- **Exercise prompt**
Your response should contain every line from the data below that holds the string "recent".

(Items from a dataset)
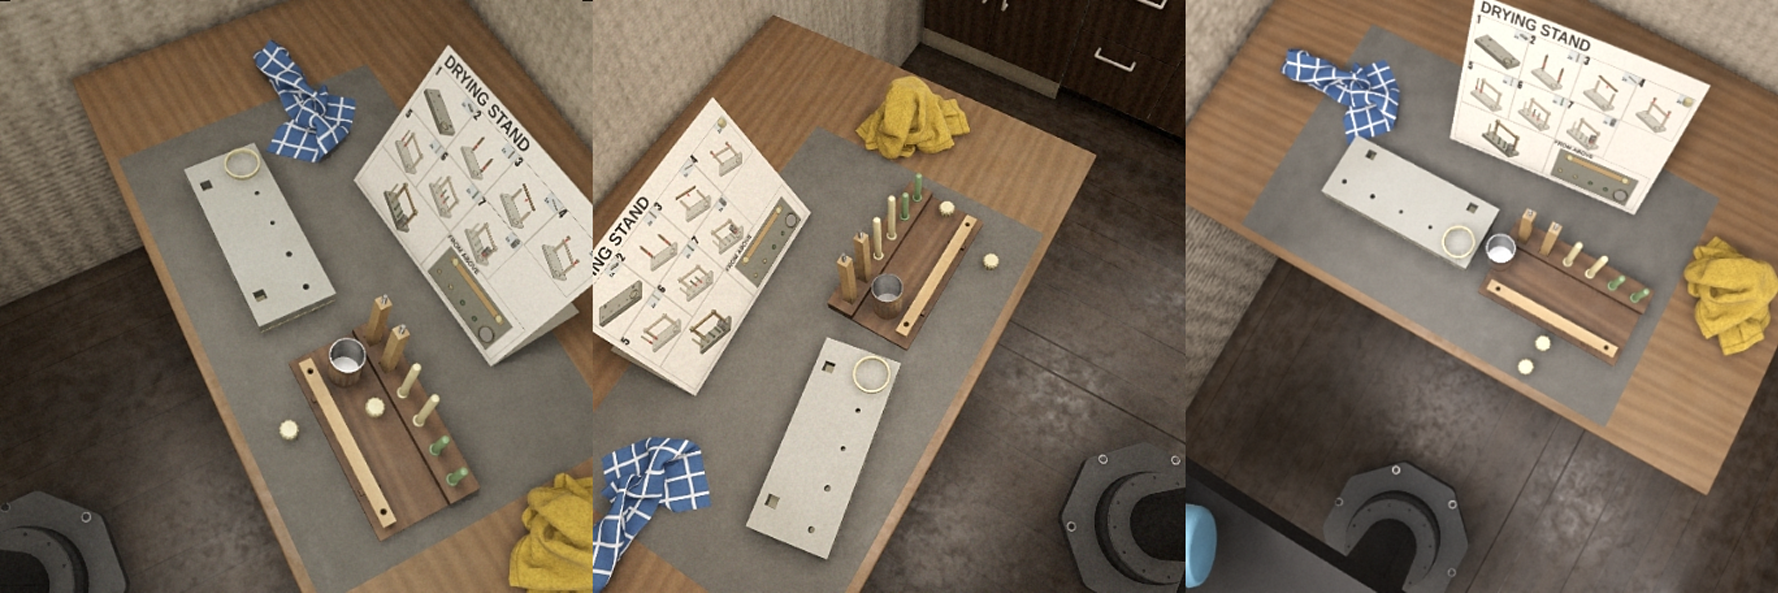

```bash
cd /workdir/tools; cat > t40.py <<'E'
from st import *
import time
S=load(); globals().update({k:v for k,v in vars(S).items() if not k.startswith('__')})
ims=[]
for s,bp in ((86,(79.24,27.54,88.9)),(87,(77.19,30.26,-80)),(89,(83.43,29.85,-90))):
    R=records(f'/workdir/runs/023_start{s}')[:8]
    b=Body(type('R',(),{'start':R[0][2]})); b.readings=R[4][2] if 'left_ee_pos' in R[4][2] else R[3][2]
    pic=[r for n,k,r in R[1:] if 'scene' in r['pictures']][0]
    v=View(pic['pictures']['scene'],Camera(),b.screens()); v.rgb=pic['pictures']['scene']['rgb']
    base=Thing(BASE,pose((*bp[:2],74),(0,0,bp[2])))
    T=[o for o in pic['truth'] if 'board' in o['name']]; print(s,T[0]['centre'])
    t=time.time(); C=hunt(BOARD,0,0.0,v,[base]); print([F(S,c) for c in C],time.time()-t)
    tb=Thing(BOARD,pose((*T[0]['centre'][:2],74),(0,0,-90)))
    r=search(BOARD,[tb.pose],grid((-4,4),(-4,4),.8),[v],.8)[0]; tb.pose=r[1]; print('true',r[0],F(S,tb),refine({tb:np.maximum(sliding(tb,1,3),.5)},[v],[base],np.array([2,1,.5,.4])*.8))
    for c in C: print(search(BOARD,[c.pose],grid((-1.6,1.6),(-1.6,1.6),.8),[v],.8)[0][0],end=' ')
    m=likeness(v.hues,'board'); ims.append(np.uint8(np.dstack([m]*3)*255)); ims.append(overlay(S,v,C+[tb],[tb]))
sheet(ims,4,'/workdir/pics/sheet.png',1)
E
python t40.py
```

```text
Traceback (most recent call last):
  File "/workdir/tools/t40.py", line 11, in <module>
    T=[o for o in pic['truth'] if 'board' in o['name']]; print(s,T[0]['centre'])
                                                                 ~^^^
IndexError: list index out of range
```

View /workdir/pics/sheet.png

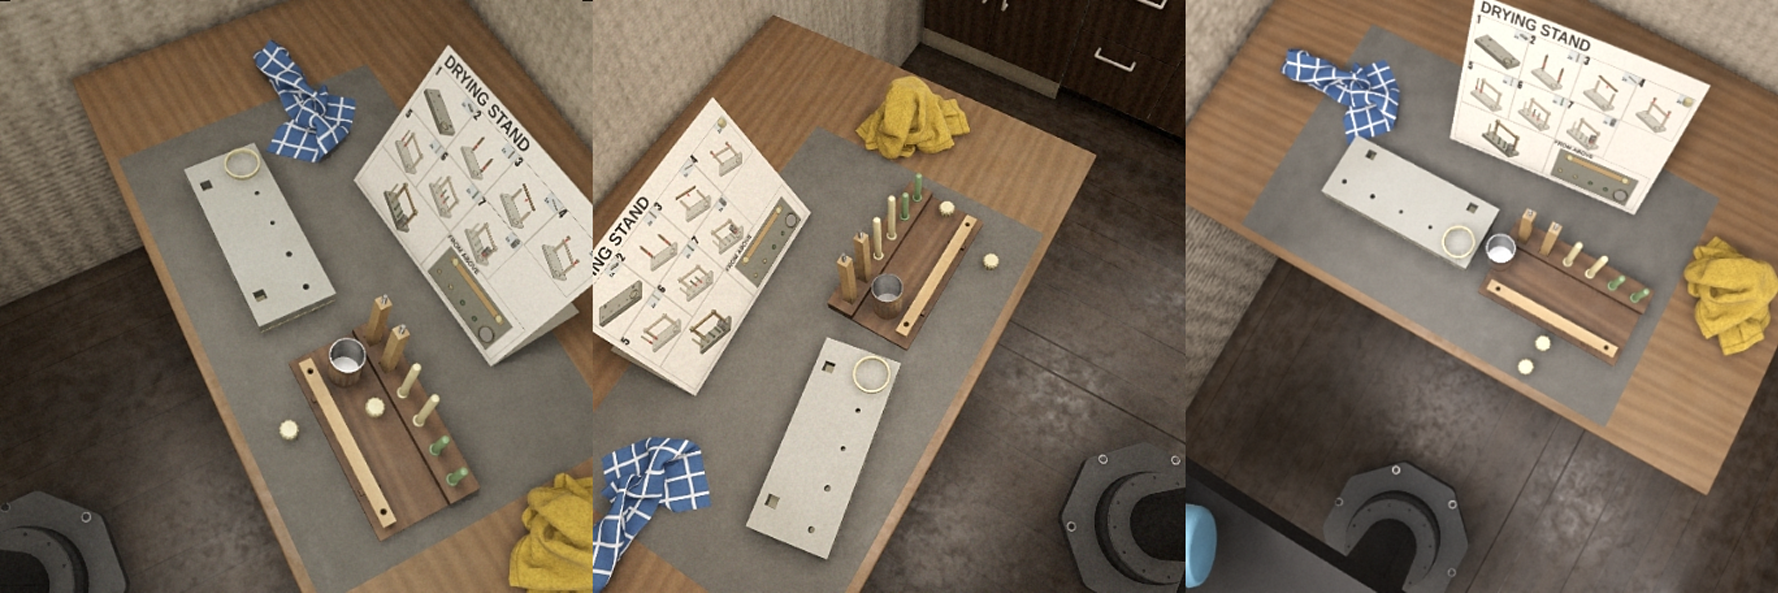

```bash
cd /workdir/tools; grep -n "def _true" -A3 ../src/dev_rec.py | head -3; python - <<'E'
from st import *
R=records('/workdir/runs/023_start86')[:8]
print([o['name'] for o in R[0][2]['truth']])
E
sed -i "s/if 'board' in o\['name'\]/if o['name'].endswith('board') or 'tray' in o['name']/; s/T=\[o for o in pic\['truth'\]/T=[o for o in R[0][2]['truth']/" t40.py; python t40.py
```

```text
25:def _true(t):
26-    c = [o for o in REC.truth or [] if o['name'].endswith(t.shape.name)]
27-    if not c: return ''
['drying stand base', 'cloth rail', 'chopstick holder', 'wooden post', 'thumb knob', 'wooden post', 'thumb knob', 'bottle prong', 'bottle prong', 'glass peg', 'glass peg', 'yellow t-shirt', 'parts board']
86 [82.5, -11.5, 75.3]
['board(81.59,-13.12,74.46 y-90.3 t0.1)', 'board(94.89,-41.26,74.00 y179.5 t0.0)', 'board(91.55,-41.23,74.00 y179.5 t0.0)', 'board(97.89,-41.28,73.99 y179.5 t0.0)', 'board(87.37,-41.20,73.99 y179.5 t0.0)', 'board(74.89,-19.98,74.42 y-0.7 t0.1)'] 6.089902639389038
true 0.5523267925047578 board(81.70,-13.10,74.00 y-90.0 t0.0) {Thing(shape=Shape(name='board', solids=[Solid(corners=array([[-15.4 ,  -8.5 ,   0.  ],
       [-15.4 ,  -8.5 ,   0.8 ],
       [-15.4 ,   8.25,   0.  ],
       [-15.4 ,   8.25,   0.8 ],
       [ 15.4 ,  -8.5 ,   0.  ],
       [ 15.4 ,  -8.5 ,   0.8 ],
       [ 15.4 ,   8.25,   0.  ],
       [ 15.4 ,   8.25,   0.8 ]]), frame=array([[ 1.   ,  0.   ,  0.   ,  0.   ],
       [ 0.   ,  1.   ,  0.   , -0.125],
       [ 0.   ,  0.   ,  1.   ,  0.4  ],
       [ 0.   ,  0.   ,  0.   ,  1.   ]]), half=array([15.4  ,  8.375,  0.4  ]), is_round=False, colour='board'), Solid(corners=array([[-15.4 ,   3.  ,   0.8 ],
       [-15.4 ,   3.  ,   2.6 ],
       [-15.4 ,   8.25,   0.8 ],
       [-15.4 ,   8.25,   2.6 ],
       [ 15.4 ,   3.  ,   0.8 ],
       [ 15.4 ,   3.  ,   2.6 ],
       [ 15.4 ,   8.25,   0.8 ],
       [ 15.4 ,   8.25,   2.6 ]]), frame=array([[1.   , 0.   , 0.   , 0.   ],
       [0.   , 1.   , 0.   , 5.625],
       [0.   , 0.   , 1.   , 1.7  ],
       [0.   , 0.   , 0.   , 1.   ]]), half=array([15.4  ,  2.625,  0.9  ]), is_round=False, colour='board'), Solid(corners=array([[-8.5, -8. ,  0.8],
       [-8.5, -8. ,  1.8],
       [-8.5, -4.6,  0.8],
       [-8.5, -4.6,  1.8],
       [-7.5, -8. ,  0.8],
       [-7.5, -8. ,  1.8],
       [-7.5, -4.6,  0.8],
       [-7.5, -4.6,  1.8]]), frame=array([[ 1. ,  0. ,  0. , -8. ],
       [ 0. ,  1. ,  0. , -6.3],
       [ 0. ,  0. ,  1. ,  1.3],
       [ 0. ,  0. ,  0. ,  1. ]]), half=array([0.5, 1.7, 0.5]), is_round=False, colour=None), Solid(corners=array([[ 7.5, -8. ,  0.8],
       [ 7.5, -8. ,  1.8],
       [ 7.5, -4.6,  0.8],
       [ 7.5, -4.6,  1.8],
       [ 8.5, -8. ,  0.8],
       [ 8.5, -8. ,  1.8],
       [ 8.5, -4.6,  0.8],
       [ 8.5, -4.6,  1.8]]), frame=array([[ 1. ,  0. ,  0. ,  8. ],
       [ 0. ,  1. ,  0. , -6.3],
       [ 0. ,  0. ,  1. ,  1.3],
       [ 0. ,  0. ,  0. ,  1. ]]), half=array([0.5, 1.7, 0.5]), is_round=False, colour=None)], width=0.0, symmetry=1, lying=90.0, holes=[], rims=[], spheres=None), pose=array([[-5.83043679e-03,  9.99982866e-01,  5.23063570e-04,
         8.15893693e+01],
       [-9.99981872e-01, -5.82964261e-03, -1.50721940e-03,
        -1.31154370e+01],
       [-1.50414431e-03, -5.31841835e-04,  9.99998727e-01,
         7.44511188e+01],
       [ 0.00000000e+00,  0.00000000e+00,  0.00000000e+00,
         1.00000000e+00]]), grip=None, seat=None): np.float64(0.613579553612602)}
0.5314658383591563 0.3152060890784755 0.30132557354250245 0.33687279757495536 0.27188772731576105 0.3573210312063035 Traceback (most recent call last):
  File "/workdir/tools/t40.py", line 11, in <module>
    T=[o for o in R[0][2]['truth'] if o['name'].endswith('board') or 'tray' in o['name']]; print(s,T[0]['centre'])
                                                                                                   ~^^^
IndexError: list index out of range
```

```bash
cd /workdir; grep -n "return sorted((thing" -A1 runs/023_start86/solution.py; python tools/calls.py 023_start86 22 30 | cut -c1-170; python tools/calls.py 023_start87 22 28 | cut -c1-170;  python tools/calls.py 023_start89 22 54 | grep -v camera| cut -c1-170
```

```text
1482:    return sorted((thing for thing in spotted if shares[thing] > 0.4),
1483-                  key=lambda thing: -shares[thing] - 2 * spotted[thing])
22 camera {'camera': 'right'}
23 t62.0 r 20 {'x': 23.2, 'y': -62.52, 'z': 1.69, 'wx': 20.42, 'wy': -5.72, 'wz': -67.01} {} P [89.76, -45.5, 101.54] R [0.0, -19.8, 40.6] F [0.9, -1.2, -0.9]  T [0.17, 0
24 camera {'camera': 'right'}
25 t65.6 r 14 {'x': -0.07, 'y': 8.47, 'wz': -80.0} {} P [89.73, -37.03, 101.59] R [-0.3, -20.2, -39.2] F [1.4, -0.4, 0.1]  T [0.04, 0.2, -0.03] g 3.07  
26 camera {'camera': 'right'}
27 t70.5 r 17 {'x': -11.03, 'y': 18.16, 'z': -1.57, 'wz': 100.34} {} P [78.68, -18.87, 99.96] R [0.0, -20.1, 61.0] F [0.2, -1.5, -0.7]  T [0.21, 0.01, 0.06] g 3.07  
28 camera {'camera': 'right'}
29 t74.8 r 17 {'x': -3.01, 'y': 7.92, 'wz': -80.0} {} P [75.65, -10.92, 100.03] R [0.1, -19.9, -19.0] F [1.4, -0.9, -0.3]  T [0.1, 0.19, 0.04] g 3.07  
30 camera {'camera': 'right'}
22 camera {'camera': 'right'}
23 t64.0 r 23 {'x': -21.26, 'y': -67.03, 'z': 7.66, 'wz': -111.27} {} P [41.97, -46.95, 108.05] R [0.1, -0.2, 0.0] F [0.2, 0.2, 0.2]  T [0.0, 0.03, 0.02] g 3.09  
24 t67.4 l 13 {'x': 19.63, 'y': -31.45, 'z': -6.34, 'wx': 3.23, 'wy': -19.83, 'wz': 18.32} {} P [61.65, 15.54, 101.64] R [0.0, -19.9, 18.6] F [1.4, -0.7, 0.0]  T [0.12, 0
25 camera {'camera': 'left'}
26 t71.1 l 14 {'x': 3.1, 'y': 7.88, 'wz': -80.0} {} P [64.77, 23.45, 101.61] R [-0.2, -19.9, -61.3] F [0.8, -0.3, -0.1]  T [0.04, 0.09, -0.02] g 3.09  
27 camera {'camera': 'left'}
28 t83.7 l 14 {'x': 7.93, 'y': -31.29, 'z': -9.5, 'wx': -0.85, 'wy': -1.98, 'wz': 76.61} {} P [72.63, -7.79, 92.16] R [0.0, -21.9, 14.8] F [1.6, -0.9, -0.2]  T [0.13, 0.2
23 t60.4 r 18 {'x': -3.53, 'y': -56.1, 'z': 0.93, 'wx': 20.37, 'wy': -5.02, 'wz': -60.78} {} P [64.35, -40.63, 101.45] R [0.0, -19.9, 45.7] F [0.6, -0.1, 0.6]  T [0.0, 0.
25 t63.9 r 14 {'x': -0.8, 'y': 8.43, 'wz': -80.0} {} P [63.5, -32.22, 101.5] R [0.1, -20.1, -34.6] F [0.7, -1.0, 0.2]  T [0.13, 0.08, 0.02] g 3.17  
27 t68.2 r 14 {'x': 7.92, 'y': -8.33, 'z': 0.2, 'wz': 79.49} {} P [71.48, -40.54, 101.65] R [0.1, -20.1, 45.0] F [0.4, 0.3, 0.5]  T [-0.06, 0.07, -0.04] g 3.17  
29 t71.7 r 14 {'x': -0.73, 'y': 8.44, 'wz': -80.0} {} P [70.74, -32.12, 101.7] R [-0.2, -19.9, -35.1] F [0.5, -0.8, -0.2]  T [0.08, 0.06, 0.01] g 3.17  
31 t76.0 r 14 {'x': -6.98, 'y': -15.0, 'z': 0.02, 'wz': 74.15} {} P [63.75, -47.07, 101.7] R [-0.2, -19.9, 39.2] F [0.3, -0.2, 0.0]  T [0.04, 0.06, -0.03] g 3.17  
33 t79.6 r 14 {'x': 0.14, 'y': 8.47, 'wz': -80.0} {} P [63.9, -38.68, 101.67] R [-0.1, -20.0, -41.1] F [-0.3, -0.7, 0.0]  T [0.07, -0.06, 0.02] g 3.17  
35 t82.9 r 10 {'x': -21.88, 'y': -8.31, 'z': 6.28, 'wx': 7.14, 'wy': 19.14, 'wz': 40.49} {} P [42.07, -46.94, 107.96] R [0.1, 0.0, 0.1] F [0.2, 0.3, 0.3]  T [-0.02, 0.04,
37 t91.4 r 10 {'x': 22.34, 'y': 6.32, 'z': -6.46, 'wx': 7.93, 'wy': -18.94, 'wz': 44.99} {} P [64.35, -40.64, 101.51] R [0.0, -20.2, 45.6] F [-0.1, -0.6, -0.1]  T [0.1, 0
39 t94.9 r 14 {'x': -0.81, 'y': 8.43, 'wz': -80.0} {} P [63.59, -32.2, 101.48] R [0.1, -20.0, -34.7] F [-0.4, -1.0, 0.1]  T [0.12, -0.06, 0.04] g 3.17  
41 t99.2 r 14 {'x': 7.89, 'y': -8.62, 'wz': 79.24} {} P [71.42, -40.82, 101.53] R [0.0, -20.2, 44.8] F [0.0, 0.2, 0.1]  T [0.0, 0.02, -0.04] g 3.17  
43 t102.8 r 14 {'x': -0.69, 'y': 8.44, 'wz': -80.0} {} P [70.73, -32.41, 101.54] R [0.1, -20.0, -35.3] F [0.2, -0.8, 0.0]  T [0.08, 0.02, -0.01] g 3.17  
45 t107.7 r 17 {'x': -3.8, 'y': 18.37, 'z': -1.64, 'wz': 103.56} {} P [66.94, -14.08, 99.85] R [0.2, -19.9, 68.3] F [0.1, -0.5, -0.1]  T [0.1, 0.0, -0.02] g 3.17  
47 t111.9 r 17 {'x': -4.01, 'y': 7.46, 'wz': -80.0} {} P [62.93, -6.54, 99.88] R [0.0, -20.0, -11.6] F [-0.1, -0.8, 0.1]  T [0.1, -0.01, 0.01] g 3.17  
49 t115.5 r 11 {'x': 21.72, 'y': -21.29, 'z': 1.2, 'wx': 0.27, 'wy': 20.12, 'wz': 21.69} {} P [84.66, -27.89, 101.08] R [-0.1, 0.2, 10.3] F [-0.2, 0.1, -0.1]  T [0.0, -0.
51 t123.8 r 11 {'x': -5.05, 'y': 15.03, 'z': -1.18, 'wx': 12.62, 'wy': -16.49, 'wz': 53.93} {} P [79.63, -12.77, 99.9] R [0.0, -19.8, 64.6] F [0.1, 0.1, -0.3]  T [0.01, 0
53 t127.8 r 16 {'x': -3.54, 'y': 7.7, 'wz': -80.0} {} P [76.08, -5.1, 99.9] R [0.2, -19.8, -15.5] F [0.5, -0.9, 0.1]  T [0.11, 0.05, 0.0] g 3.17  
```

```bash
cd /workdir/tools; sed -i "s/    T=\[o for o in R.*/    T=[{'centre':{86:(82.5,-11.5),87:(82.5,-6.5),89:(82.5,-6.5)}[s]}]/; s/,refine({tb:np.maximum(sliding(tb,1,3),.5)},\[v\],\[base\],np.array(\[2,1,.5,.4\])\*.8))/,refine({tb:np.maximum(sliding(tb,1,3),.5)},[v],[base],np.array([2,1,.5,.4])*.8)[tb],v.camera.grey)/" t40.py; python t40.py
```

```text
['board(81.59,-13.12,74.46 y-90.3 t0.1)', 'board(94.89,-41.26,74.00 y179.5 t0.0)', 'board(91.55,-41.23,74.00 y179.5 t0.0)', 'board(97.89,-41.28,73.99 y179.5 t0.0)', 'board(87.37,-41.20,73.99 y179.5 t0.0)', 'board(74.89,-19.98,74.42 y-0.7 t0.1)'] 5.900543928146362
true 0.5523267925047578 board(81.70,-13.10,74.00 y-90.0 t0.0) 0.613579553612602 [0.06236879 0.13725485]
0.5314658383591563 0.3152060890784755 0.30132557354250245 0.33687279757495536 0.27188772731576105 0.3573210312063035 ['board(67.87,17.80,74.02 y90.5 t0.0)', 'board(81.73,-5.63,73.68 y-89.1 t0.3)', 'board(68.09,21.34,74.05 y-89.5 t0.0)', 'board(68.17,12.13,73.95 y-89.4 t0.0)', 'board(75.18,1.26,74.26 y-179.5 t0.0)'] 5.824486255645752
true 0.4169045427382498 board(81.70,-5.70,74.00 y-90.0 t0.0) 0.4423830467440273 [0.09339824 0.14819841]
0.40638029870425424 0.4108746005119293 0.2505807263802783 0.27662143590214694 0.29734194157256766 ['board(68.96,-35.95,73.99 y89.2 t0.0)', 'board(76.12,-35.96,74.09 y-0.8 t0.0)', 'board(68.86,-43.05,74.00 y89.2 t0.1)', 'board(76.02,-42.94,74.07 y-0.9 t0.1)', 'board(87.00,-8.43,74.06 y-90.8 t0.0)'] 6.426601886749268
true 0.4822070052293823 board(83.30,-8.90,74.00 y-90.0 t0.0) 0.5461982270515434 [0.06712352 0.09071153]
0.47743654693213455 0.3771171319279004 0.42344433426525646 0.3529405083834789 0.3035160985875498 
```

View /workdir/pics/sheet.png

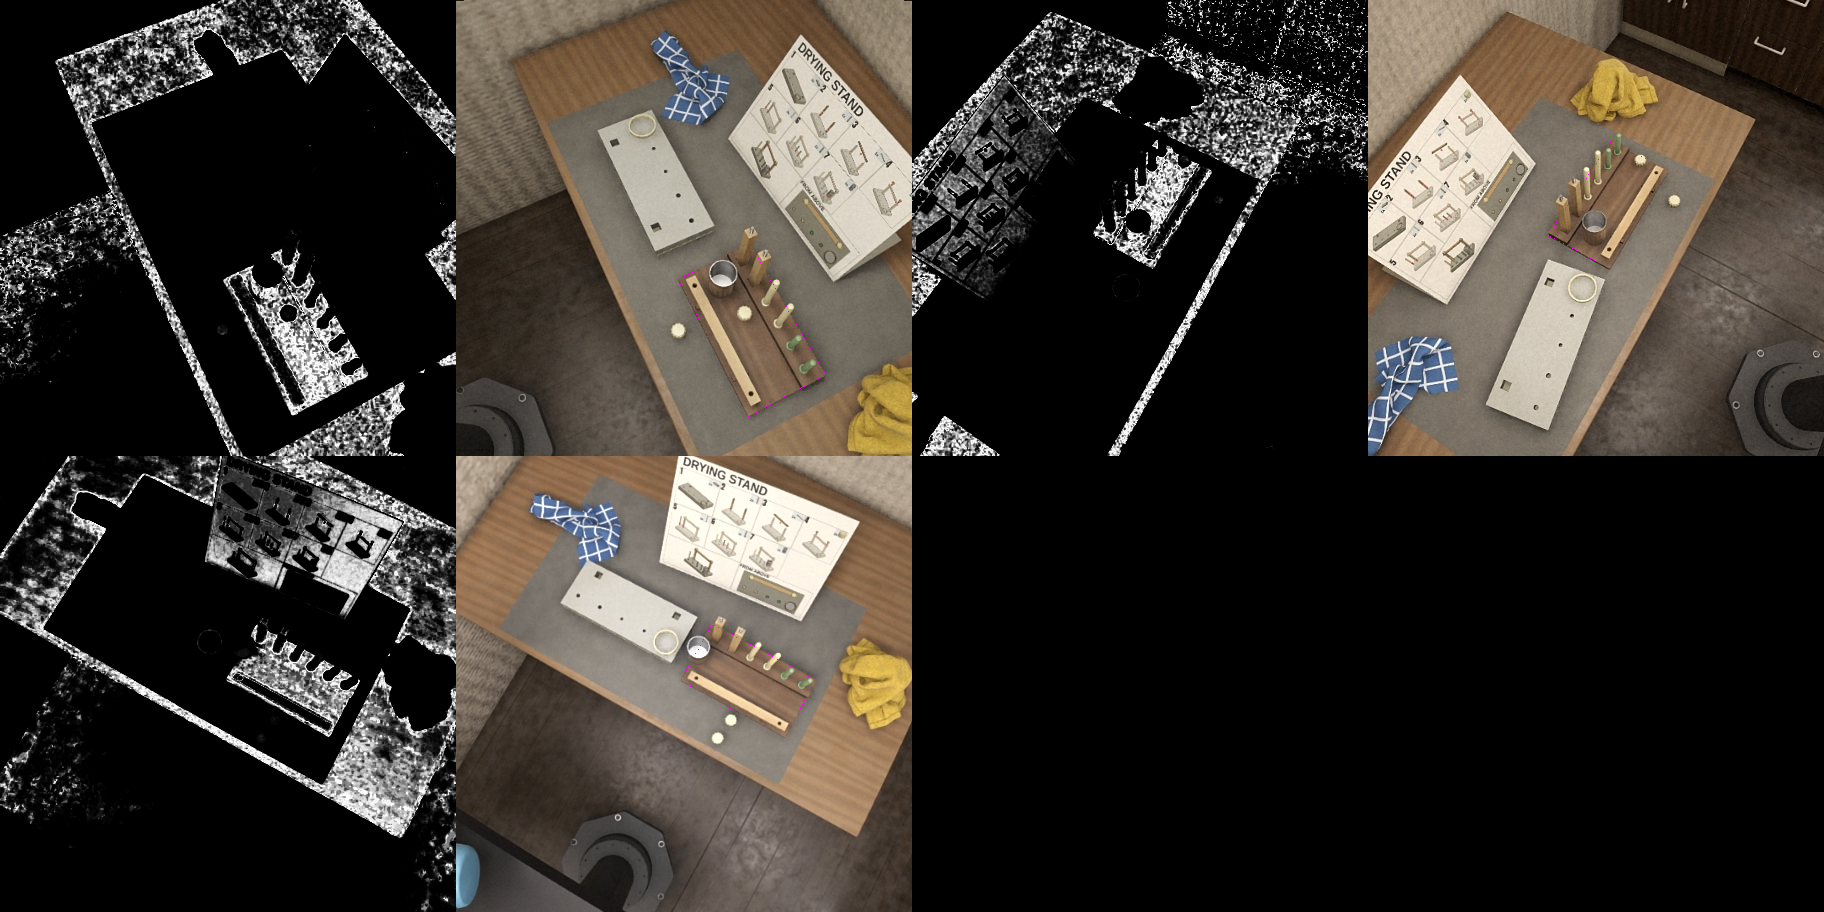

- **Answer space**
Traceback (most recent call last):
0.5314658383591563 0.3152060890784755 0.30132557354250245 0.33687279757495536 0.27188772731576105 0.3573210312063035 Traceback (most recent call last):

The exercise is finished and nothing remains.